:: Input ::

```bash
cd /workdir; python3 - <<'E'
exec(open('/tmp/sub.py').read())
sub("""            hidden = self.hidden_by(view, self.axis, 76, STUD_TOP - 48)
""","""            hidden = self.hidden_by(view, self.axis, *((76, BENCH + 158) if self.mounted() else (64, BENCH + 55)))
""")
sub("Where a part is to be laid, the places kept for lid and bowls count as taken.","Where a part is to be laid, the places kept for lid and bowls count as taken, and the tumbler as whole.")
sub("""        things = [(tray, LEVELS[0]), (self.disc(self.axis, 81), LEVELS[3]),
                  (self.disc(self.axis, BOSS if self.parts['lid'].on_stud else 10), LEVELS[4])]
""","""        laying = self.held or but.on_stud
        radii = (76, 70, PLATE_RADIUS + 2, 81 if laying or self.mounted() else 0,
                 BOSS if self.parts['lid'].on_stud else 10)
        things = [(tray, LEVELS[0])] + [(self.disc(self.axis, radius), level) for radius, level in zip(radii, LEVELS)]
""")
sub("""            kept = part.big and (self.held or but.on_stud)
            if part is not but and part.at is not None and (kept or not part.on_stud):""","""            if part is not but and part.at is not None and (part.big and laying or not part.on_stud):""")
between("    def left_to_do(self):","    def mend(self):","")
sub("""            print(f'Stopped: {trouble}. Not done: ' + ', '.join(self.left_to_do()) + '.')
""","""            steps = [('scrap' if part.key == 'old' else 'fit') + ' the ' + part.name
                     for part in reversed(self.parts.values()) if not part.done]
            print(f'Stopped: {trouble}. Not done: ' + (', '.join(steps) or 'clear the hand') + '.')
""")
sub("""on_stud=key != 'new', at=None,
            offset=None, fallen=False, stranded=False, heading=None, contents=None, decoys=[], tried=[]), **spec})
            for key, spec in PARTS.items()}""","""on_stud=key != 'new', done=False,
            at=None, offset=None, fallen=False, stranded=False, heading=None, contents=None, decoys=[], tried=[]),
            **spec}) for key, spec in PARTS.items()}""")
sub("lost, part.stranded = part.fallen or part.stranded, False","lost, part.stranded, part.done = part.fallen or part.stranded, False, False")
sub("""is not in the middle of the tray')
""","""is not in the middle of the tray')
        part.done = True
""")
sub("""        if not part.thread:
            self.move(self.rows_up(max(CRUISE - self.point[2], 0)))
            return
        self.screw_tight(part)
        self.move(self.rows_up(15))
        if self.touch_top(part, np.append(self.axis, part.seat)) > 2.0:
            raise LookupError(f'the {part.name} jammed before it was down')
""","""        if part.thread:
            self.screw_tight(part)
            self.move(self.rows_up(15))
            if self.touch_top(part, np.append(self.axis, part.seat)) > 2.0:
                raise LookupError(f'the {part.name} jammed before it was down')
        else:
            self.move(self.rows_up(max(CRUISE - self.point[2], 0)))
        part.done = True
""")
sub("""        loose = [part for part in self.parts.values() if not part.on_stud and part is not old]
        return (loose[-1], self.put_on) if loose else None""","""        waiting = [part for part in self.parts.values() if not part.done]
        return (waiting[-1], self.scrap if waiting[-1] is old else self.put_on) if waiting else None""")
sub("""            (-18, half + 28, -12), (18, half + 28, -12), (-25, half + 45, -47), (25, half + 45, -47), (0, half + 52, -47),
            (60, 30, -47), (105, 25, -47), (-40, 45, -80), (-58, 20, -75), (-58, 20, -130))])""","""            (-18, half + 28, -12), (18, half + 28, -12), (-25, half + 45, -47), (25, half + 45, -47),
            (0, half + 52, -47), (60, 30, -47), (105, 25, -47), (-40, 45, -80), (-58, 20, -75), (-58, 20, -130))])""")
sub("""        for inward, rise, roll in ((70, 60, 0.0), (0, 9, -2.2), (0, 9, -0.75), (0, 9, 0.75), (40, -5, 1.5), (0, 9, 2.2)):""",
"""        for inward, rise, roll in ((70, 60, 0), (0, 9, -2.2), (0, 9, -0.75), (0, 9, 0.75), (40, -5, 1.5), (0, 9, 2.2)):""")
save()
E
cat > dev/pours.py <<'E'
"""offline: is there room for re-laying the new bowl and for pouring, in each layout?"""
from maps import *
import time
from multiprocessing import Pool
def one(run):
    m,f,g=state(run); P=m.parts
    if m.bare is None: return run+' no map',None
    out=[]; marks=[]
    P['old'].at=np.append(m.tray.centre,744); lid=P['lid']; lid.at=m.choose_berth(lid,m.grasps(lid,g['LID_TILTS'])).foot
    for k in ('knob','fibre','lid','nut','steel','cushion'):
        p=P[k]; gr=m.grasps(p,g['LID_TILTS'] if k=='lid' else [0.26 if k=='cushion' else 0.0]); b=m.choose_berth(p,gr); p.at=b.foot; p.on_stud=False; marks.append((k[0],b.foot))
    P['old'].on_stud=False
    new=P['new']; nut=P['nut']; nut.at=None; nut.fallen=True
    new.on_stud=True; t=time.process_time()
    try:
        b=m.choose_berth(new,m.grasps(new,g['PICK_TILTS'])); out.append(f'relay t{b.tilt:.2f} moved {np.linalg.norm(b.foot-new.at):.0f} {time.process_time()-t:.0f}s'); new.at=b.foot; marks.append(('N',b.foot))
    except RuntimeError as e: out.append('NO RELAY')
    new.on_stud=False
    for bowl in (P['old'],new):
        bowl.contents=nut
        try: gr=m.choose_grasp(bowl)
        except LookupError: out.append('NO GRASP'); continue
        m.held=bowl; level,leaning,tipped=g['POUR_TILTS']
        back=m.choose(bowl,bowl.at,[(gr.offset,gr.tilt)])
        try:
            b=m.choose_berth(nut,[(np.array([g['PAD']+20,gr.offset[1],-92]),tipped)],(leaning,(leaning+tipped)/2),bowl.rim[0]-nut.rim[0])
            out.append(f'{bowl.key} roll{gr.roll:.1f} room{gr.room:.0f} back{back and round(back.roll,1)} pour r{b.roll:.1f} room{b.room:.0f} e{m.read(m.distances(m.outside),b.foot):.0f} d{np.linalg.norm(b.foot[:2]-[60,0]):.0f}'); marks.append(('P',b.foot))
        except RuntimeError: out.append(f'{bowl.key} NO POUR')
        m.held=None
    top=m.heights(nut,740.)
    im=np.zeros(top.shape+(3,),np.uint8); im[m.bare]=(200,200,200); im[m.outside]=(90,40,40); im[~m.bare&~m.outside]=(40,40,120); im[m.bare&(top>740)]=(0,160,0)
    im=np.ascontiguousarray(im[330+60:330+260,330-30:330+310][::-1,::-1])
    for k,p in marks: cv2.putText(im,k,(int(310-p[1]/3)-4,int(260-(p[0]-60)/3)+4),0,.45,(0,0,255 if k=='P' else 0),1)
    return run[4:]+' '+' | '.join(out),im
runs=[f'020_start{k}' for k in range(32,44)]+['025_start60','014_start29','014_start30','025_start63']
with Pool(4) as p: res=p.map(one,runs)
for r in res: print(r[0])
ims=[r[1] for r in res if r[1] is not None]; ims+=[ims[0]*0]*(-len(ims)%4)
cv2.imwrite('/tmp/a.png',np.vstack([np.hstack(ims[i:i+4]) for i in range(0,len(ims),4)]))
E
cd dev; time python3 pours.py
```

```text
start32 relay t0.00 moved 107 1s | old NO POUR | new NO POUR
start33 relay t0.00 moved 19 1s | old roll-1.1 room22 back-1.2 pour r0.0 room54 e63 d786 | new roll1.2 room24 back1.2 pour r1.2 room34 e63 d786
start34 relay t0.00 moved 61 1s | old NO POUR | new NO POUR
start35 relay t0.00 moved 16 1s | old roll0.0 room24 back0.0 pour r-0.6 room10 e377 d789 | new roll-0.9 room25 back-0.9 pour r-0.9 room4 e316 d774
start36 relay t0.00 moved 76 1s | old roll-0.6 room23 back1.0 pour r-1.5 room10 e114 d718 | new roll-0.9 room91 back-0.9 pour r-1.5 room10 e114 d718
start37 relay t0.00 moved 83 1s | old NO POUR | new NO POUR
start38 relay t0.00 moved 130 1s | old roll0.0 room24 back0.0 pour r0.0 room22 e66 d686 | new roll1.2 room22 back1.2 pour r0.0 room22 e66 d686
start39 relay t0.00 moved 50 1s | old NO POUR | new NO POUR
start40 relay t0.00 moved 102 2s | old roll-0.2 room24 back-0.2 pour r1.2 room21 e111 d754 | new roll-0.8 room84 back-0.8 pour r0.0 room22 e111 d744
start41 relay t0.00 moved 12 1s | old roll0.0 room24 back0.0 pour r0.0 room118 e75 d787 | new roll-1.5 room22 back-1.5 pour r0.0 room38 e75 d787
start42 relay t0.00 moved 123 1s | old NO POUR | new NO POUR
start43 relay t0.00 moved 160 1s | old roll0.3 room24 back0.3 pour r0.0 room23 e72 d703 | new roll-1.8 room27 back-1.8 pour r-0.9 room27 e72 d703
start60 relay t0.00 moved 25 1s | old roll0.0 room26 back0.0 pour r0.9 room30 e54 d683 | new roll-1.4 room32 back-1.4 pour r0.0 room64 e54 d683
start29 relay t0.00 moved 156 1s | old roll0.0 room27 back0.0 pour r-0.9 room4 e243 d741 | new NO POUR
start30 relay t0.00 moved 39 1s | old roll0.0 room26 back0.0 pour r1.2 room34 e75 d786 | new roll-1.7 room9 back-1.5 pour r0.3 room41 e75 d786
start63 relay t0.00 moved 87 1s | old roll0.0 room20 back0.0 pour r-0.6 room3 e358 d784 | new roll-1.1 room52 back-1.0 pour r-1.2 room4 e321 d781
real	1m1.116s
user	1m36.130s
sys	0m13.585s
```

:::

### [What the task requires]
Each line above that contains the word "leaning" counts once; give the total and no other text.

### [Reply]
2